Czerwinski R M, Johnson W H, Whitman C P
Medicinal Chemistry Division, College of Pharmacy, University of Texas, Austin 78712-1074, USA.
Biochemistry. 1997 Nov 25;36(47):14551-60. doi: 10.1021/bi971545h.
The catalytic general base, Pro-1, of the enzyme 4-oxalocrotonate tautomerase has been mutated to Gly, Ala, Val, and Leu, residues with aliphatic side chains. The Val mutant was partially (55%) processed by removal of the amino-terminal methionine to yield P1V/M1P2V, while the Leu mutant was not processed and completely retained methionine (M1P2L). The M1P2L mutant lost 2300-fold in kcat with no change in Km, and the residual activity of the unresolvable P1V/M1P2V mixture could be explained by the summation of two activities, one equal to that of M1P2L and the other equal to that of the P1G mutant. The P1G and P1A mutants showed 76- and 58-fold decreases in kcat and much smaller decreases in Km of 4- and 2.8-fold, respectively. The dissociation constant of the substrate analog cis,cis-muconate decreased 1.7-fold in the P1G mutant as determined by NMR titration. 2D 1H-15N HSQC spectra and 3D 1H-15N NOESY HSQC spectra of the 15N-labeled P1G mutant showed no structural differences from the wild-type enzyme except for small changes in backbone 15N and NH chemical shifts at the active site. Both the P1G and P1A mutants showed no change in overall conformation by circular dichroic spectroscopy. Both mutants and the wild-type enzyme generate the S-enantiomer of the product [5-2H]-2-oxo-3-hexenedioate with comparable stereoselectivities indicating a largely intact active site. The P1G and P1A mutants showed 10- and 4-fold decreases, respectively, in catalysis of exchange of the C3 proton of the substrate 2-oxo-1,6-hexanedioate, consistent with the lower basicities of Gly-1 and Ala-1 compared to Pro-1. The pH dependences of kcat/Km for the P1G and P1A mutants revealed pKa values of the general base of 5.3 and 5.9, respectively. NMR titration of the uniformly 15N-labeled P1G mutant showed the pKa of Gly-1 to be < or = 5.6, in agreement with the kinetic data. As with the wild-type enzyme, the active site environments on the P1G and P1A mutants lower the pKa of the general base by at least 2.5 units. It is concluded that the 2 order of magnitude decreases in kcat in the P1G and P1A mutants result from both a decrease in basicity and an increase in flexibility of the general base. The greater 10(3.4)-fold decrease in kcat found with the presence of an additional residue at the amino-terminus is ascribed to either the complete blockage or the drastically altered position of the general base.

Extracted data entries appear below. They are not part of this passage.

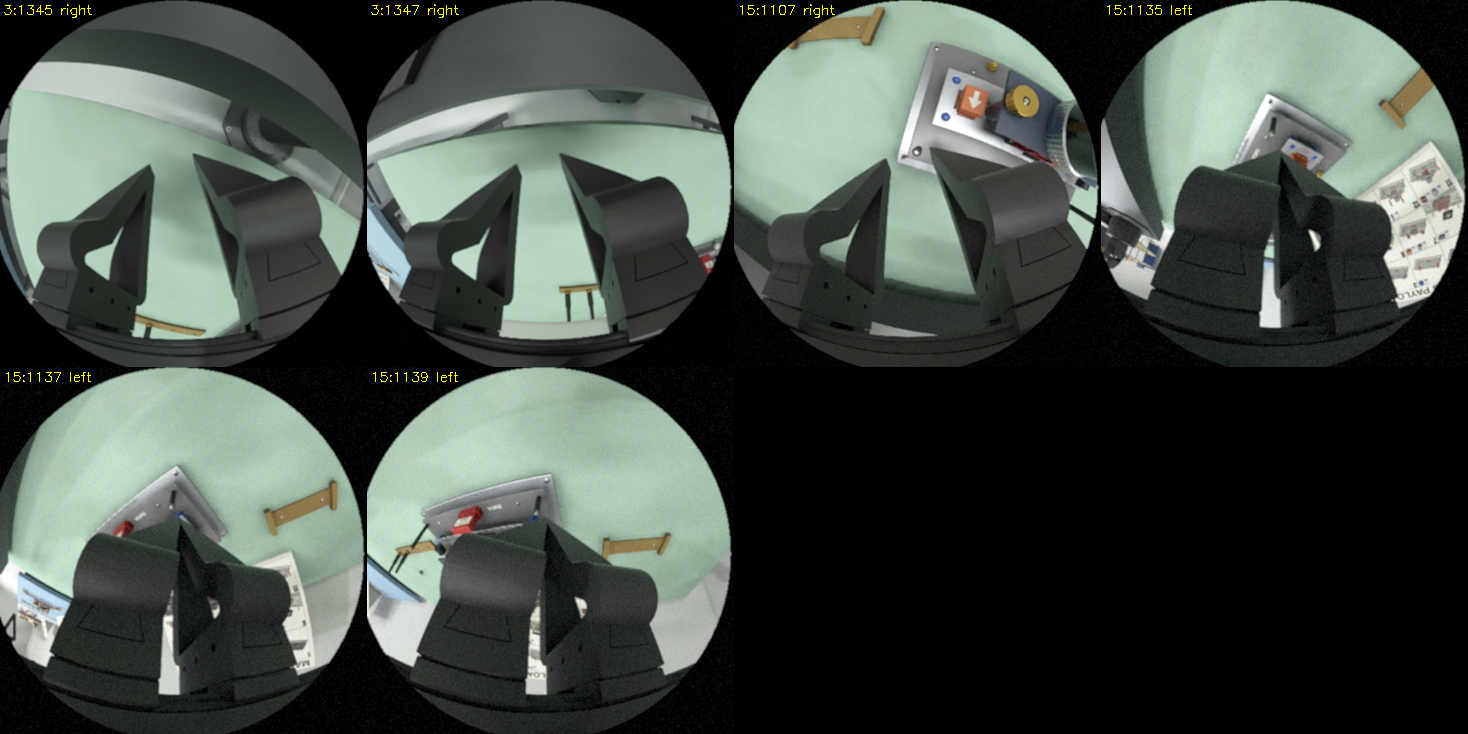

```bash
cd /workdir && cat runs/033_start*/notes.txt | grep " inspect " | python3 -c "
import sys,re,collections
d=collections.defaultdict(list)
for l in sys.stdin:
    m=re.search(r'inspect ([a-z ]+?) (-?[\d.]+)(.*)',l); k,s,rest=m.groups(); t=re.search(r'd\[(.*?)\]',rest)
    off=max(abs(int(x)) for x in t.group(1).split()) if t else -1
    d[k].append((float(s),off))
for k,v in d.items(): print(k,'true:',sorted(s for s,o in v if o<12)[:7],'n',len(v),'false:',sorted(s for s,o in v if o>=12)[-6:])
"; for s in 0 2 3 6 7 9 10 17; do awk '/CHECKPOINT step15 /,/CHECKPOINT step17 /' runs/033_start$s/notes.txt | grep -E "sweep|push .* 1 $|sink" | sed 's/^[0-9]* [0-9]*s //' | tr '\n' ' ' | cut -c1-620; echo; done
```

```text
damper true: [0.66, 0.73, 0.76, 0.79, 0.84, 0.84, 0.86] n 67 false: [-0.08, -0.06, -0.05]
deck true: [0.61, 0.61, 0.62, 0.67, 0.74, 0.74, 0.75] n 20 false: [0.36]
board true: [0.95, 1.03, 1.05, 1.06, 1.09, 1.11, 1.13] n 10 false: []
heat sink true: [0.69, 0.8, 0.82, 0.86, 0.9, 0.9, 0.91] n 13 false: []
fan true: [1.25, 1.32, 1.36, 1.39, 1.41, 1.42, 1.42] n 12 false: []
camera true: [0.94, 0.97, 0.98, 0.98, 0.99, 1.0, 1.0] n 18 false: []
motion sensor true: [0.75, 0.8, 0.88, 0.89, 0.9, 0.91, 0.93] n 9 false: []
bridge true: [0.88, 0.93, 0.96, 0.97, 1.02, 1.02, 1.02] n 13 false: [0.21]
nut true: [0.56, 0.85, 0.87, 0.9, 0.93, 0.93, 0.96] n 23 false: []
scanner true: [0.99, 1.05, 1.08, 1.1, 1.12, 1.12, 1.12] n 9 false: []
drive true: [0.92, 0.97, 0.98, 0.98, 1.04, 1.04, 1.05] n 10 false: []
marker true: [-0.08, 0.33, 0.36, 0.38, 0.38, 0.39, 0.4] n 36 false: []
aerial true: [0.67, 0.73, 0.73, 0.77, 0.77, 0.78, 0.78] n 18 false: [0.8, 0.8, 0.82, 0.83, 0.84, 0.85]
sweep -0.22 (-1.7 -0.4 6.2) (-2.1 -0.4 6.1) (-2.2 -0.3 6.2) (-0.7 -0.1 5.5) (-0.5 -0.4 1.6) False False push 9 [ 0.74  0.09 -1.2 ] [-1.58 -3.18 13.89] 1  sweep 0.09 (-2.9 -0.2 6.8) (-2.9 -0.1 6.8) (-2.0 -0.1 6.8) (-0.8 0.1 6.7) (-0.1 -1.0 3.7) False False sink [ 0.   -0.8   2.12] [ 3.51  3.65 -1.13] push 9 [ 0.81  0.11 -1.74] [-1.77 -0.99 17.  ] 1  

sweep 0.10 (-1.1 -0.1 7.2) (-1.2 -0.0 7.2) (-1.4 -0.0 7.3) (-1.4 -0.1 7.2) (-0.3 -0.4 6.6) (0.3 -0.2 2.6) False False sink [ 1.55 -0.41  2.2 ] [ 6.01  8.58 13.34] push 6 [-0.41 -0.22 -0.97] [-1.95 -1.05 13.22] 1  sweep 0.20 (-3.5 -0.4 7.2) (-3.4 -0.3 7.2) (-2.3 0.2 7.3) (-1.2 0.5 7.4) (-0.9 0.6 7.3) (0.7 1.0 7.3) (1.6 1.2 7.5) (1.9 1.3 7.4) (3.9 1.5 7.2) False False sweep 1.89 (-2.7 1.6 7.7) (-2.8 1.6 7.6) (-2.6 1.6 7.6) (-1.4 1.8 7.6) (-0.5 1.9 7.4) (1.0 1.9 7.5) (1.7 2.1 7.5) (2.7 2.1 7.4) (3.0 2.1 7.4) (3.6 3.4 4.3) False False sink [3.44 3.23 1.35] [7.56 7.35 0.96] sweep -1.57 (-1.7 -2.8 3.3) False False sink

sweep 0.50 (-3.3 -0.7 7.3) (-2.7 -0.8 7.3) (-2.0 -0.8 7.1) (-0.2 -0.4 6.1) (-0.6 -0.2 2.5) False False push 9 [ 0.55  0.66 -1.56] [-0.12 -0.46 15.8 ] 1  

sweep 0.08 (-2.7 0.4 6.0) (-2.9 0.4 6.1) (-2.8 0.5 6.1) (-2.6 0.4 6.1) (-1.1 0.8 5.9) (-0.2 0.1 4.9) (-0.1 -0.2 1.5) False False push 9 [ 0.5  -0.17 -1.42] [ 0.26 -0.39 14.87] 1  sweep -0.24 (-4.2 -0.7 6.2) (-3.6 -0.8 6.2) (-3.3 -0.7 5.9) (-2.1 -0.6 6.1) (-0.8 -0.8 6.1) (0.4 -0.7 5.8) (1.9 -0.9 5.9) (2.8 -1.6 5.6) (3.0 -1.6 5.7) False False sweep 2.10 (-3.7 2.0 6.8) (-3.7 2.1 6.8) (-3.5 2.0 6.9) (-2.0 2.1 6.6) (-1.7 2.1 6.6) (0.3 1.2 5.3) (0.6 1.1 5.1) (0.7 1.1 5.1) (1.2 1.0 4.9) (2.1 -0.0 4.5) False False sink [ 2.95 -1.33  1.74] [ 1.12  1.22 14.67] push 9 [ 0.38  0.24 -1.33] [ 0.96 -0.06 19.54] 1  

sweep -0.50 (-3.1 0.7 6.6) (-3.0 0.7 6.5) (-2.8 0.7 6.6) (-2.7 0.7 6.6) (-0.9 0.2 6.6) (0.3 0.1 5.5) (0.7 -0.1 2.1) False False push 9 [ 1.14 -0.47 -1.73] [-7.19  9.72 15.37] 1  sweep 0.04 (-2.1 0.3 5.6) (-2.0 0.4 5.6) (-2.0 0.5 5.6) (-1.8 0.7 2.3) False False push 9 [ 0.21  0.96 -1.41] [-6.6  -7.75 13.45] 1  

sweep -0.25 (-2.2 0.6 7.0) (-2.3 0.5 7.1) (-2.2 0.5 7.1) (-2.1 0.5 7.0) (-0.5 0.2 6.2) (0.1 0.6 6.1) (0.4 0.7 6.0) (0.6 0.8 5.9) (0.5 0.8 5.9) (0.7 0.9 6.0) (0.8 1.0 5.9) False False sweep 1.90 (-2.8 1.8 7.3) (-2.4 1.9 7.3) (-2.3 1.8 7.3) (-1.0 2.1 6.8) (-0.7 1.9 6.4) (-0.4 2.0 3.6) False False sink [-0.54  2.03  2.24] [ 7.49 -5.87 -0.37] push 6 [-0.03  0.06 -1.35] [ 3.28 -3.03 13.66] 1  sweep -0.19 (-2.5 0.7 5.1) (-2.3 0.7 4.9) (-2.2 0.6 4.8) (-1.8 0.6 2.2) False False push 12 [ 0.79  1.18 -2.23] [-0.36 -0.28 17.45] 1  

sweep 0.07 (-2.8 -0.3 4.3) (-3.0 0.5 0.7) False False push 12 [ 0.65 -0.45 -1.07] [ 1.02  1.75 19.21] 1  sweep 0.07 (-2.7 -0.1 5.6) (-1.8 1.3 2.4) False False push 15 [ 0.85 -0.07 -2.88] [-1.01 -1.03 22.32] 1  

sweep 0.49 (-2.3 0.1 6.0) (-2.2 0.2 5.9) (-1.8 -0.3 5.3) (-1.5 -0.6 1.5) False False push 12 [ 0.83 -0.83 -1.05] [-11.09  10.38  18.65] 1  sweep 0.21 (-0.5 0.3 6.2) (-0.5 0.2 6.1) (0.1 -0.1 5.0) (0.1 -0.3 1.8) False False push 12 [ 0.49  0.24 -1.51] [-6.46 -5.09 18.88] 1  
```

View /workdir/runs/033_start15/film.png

4-草酰巴豆酸互变异构酶的催化性通用碱Pro-1已突变为甘氨酸、丙氨酸、缬氨酸和亮氨酸,这些残基带有脂肪族侧链。缬氨酸突变体通过去除氨基末端甲硫氨酸进行了部分(55%)加工,产生P1V/M1P2V,而亮氨酸突变体未加工,完全保留了甲硫氨酸(M1P2L)。M1P2L突变体的催化常数(kcat)降低了2300倍,米氏常数(Km)无变化,无法拆分的P1V/M1P2V混合物的残余活性可以通过两种活性的总和来解释,一种与M1P2L的活性相等,另一种与P1G突变体的活性相等。P1G和P1A突变体的kcat分别降低了76倍和58倍,Km的降低幅度小得多,分别为4倍和2.8倍。通过核磁共振滴定法测定,底物类似物顺,顺-粘康酸的解离常数在P1G突变体中降低了1.7倍。15N标记的P1G突变体的二维1H-15N HSQC谱和三维1H-15N NOESY HSQC谱显示,除了活性位点处主链15N和NH化学位移有小的变化外,与野生型酶没有结构差异。通过圆二色光谱法,P1G和P1A突变体的整体构象均无变化。两种突变体和野生型酶生成产物[5-2H]-2-氧代-3-己烯二酸的S-对映体,具有相当的立体选择性,表明活性位点基本完整。P1G和P1A突变体在催化底物2-氧代-1,6-己二酸的C3质子交换时分别降低了10倍和4倍,这与甘氨酸-1和丙氨酸-1相对于Pro-1较低的碱性一致。P1G和P1A突变体的kcat/Km对pH的依赖性分别显示通用碱的pKa值为5.3和5.9。对均匀15N标记的P1G突变体进行核磁共振滴定显示,甘氨酸-1的pKa≤5.6,与动力学数据一致。与野生型酶一样,P1G和P1A突变体上的活性位点环境使通用碱的pKa至少降低2.5个单位。得出的结论是,P1G和P1A突变体中kcat降低两个数量级是由于通用碱的碱性降低和柔性增加。在氨基末端存在一个额外残基时发现kcat降低幅度更大(10(3.4)倍),这归因于通用碱的完全阻断或位置的剧烈改变。